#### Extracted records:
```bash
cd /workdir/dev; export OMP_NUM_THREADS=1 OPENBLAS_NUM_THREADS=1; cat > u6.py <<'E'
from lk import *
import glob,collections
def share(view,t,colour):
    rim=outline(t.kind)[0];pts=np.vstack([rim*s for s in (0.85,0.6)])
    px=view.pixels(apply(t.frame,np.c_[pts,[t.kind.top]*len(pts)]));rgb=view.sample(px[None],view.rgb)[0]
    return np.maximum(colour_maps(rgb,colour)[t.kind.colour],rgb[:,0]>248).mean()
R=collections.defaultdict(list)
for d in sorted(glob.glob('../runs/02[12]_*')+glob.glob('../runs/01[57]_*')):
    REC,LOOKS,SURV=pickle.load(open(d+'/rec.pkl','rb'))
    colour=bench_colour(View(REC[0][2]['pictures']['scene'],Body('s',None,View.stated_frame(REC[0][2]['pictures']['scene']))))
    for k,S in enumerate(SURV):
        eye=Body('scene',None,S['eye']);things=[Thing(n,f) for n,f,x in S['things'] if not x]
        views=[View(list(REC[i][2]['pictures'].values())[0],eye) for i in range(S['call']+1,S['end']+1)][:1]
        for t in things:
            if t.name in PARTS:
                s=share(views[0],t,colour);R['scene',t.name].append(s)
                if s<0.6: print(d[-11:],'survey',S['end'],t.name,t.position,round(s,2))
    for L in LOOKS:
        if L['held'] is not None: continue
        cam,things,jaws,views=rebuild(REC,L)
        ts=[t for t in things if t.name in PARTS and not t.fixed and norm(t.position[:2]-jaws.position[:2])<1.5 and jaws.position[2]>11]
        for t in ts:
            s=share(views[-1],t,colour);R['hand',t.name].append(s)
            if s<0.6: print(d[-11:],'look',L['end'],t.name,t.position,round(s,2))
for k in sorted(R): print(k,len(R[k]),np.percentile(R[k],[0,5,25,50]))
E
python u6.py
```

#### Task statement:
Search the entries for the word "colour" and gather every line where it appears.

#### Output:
def share(view,t,colour):
    return np.maximum(colour_maps(rgb,colour)[t.kind.colour],rgb[:,0]>248).mean()
    colour=bench_colour(View(REC[0][2]['pictures']['scene'],Body('s',None,View.stated_frame(REC[0][2]['pictures']['scene']))))
                s=share(views[0],t,colour);R['scene',t.name].append(s)
            s=share(views[-1],t,colour);R['hand',t.name].append(s)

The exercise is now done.